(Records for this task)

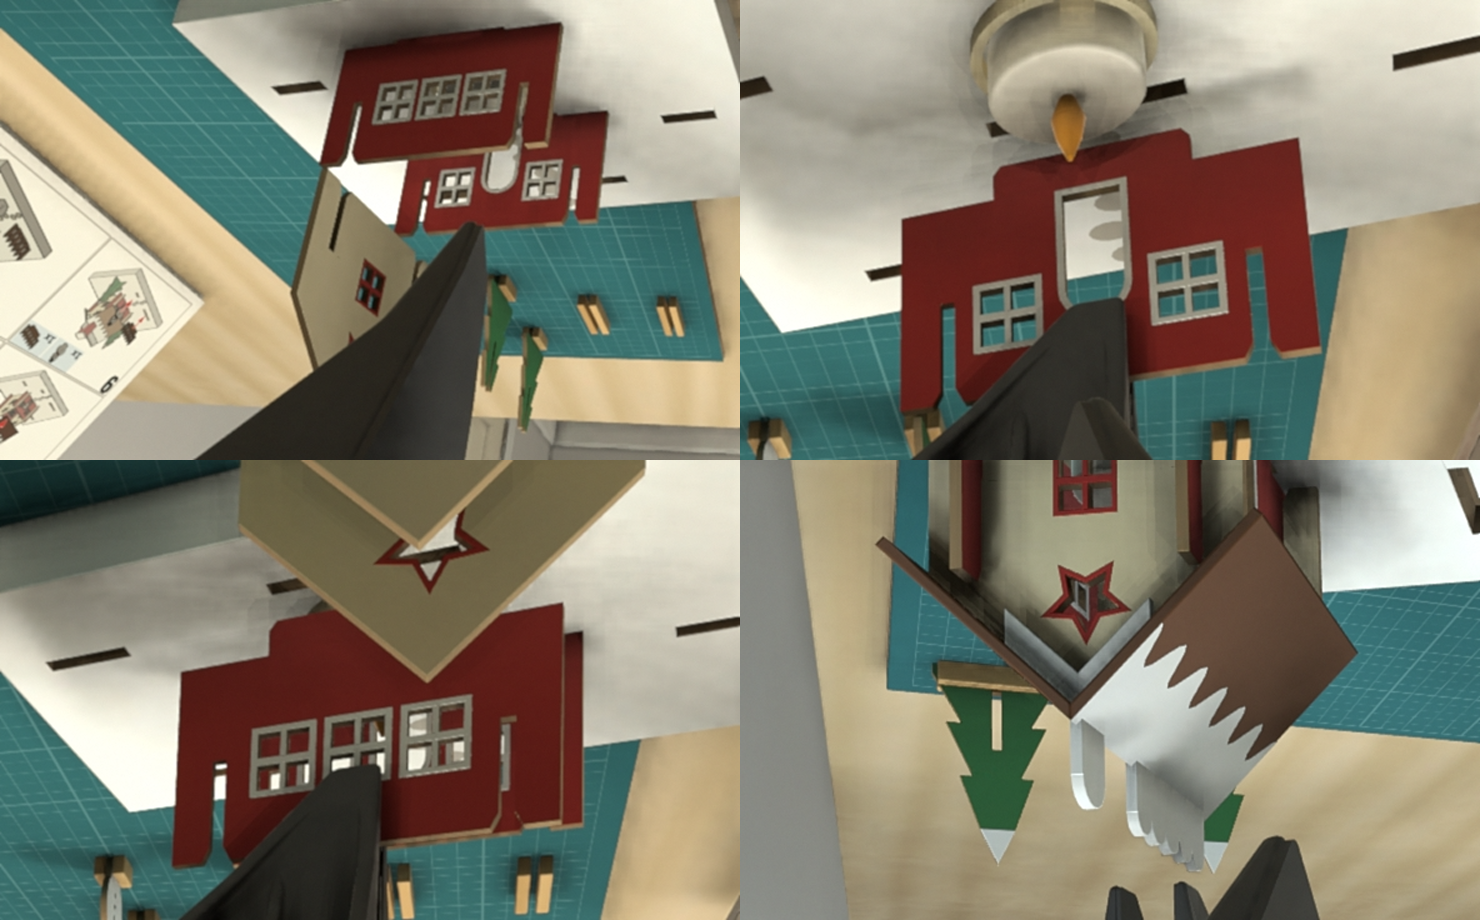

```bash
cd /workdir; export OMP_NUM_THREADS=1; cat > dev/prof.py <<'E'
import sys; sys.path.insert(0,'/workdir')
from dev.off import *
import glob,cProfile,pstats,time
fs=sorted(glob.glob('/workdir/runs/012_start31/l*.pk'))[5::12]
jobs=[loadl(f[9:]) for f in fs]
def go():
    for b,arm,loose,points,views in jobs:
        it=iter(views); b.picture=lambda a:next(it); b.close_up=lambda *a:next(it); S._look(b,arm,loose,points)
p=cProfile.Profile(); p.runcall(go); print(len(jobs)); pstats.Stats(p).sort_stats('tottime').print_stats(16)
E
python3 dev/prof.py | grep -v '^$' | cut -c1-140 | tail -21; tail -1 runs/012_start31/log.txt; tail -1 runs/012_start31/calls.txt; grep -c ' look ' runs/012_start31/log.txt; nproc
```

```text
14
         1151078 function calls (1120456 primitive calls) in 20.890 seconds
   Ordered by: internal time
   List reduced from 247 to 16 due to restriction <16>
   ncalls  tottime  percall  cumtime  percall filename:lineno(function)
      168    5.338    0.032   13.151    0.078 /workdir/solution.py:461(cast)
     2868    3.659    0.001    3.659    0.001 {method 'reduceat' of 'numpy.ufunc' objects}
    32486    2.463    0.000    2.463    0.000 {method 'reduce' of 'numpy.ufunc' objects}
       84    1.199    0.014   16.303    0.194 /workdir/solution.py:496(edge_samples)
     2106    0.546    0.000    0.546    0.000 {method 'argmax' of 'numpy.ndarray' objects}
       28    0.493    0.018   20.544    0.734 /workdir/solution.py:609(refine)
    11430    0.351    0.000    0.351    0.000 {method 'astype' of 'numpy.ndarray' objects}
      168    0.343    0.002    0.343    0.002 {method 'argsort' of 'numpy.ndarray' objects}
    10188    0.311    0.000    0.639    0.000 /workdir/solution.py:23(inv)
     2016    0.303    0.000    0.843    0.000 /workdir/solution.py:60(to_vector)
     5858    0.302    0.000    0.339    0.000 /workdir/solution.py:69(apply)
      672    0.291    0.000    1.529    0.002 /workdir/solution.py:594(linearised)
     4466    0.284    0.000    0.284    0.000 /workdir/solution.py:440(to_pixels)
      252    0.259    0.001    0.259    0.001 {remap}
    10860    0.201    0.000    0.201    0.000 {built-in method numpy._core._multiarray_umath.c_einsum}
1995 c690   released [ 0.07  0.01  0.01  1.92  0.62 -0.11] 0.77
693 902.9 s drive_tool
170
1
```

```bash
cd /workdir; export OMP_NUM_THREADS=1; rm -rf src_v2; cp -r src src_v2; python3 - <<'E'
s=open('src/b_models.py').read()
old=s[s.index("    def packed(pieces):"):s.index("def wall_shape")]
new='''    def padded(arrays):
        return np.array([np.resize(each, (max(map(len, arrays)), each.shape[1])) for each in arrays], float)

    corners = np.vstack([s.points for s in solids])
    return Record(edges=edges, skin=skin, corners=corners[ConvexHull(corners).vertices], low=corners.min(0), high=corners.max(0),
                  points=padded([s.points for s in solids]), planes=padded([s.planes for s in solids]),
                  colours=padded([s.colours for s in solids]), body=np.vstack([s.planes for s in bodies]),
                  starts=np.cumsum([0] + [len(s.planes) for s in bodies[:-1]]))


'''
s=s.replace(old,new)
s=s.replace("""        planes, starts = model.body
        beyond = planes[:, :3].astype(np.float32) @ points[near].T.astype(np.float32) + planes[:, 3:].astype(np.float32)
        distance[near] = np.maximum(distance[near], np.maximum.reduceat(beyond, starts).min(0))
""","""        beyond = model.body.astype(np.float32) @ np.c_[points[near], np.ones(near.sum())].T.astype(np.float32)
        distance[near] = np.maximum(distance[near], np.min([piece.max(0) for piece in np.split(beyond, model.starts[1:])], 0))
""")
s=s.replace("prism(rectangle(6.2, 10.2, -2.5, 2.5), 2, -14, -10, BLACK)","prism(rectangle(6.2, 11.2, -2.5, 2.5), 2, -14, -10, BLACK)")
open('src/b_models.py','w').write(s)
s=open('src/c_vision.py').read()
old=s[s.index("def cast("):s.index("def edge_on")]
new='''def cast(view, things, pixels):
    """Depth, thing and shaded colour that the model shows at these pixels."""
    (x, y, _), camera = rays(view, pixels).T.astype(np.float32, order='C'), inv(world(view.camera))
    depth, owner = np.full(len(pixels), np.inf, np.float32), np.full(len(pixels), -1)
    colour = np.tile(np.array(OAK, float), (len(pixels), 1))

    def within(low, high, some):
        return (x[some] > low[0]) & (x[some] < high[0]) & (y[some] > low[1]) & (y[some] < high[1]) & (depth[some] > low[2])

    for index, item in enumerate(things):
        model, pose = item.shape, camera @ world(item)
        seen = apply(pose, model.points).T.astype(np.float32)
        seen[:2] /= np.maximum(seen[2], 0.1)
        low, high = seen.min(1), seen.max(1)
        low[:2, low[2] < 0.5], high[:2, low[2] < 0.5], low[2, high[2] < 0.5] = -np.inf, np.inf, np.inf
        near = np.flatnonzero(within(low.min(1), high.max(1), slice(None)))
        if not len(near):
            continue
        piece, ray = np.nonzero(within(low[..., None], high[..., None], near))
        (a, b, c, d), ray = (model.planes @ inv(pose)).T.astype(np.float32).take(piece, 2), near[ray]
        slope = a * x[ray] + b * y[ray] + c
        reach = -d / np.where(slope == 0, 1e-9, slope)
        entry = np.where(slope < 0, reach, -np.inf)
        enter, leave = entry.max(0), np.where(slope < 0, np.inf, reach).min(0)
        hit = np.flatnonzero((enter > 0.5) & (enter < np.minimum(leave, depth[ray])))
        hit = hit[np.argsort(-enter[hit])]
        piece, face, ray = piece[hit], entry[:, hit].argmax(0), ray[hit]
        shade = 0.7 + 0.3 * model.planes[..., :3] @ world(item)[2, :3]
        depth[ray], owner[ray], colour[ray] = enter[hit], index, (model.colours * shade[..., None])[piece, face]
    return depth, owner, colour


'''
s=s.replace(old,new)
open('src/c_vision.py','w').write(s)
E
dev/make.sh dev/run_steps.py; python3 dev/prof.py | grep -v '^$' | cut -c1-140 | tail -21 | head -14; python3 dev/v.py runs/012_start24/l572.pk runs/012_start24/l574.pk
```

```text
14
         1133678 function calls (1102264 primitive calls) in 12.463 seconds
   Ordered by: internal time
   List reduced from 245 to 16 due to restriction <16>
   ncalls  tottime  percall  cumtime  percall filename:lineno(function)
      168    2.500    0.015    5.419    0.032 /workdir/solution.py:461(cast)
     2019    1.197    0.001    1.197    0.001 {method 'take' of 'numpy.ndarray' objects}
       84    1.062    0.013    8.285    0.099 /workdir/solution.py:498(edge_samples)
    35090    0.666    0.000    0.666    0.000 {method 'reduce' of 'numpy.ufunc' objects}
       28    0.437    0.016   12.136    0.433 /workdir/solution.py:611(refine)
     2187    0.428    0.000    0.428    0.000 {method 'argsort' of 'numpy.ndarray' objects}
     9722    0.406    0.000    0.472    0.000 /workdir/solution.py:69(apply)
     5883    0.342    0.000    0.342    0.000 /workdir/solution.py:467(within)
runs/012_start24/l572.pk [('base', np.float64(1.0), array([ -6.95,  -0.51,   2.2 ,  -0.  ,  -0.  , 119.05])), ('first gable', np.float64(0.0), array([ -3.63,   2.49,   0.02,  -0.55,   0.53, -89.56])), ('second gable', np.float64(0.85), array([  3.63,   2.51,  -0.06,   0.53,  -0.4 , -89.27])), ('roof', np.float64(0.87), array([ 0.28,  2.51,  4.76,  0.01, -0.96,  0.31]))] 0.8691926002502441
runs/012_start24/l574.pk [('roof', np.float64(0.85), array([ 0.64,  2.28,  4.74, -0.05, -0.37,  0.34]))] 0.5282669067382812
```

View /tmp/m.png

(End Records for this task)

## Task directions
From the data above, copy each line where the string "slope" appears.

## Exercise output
        slope = a * x[ray] + b * y[ray] + c
        reach = -d / np.where(slope == 0, 1e-9, slope)
        entry = np.where(slope < 0, reach, -np.inf)
        enter, leave = entry.max(0), np.where(slope < 0, np.inf, reach).min(0)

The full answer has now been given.